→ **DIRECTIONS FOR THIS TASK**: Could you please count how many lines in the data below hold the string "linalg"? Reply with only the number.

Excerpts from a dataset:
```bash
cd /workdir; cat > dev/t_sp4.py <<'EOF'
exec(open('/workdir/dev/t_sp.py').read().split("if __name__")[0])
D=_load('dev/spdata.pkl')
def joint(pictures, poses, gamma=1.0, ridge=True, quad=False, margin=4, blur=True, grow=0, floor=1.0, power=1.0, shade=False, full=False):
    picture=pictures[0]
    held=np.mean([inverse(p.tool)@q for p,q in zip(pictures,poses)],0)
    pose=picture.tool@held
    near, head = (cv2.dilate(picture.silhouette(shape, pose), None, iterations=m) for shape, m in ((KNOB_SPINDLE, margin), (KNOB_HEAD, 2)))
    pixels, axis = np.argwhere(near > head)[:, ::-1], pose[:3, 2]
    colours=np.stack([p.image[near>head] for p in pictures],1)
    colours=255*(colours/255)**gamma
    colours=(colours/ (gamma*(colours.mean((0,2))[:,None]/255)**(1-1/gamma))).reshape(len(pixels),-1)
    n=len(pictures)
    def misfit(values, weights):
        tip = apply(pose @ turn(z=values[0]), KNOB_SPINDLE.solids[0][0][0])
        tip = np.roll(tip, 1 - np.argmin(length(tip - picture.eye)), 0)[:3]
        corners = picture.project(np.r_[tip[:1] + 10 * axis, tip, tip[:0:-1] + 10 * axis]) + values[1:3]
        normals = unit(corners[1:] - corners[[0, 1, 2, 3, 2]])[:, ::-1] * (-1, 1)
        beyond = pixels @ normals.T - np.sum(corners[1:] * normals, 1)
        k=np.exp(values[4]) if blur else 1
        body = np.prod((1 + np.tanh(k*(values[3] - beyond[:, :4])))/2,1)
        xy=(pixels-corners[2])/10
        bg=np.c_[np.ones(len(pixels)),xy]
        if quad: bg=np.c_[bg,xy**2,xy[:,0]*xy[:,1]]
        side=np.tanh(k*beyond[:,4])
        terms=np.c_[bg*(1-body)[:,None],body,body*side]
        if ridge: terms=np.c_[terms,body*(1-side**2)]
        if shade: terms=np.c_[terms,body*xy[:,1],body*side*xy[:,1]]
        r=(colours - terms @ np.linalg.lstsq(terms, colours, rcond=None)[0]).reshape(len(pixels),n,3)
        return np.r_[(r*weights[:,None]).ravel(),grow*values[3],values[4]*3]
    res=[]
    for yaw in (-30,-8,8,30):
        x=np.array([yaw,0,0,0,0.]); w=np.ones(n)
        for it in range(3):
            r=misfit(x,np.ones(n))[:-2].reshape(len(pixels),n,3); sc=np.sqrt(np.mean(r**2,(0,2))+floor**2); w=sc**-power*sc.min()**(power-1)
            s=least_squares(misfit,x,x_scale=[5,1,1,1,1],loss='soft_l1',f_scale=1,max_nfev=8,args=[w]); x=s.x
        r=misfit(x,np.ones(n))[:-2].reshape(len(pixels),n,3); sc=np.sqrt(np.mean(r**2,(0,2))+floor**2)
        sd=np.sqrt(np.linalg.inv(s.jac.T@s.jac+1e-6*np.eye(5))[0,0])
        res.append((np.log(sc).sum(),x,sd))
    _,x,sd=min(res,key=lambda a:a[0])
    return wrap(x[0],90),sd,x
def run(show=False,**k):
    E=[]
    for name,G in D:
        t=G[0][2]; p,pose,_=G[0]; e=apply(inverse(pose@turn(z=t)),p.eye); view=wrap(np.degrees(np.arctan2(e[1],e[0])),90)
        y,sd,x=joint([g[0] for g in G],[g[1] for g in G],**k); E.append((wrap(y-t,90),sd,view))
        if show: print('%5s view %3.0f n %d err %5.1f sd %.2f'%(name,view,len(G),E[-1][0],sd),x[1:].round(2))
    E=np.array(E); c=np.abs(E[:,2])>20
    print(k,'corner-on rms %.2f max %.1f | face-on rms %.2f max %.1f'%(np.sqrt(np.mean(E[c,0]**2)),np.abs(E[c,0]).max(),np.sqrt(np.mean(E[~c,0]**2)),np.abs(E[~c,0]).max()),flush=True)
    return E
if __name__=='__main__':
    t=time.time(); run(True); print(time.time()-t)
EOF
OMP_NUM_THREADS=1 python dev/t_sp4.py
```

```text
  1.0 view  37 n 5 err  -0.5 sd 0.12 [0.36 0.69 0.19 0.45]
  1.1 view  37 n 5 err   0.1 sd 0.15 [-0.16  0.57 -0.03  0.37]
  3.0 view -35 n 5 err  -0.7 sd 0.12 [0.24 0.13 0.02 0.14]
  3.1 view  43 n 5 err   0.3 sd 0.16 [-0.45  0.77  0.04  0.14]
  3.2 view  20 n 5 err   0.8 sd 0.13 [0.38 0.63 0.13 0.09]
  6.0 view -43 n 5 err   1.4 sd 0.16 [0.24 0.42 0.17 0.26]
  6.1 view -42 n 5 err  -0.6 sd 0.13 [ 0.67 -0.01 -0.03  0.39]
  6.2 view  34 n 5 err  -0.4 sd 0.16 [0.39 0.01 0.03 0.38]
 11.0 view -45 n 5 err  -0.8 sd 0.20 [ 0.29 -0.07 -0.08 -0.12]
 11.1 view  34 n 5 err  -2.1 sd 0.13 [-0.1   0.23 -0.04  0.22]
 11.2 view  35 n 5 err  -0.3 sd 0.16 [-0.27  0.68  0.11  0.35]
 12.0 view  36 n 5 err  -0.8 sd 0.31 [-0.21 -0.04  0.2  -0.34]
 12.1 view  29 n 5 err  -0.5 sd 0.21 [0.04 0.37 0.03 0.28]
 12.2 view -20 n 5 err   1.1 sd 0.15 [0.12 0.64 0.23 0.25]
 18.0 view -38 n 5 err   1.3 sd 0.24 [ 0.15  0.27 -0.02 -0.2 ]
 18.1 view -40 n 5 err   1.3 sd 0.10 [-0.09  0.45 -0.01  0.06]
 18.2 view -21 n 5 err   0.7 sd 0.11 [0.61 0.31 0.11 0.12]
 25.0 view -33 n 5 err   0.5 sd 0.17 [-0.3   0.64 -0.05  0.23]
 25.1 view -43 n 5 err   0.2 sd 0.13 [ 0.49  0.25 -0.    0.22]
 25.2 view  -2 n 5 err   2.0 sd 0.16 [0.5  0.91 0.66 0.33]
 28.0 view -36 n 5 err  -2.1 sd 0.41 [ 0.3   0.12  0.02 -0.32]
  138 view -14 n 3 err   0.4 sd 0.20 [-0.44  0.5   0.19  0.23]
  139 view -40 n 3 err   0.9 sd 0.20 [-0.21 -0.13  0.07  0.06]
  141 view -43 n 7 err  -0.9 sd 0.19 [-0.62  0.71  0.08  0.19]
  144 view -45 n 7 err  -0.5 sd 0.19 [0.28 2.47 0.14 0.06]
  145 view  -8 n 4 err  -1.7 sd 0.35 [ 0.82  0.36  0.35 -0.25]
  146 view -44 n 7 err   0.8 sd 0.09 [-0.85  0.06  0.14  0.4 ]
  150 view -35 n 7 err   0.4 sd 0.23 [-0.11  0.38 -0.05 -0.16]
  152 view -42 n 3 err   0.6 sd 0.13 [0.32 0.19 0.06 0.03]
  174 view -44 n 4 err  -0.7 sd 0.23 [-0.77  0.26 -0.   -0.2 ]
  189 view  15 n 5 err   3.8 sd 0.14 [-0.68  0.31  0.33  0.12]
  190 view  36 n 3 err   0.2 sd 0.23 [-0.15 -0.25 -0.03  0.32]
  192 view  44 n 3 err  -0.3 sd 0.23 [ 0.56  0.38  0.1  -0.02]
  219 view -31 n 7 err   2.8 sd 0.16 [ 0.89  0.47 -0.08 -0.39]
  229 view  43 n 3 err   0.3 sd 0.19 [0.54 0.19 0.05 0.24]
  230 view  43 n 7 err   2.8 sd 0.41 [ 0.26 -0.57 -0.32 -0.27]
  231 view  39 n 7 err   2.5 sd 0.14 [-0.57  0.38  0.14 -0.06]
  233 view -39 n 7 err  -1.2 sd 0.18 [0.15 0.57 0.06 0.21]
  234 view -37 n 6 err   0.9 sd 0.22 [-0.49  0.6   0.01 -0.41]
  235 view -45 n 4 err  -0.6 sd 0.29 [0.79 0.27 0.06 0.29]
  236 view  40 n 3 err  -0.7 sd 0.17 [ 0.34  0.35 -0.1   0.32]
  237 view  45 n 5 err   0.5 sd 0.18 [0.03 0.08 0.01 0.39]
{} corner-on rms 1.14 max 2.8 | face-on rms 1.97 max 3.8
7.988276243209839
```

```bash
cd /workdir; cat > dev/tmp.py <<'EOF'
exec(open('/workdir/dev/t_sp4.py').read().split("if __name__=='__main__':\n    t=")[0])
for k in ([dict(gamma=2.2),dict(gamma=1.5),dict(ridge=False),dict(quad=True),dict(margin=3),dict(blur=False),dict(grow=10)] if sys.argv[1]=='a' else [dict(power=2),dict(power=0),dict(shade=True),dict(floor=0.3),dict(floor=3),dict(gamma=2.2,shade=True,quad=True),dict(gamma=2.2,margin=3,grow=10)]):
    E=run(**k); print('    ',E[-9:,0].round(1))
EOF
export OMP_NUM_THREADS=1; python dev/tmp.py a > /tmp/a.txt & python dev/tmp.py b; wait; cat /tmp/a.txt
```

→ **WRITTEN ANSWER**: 2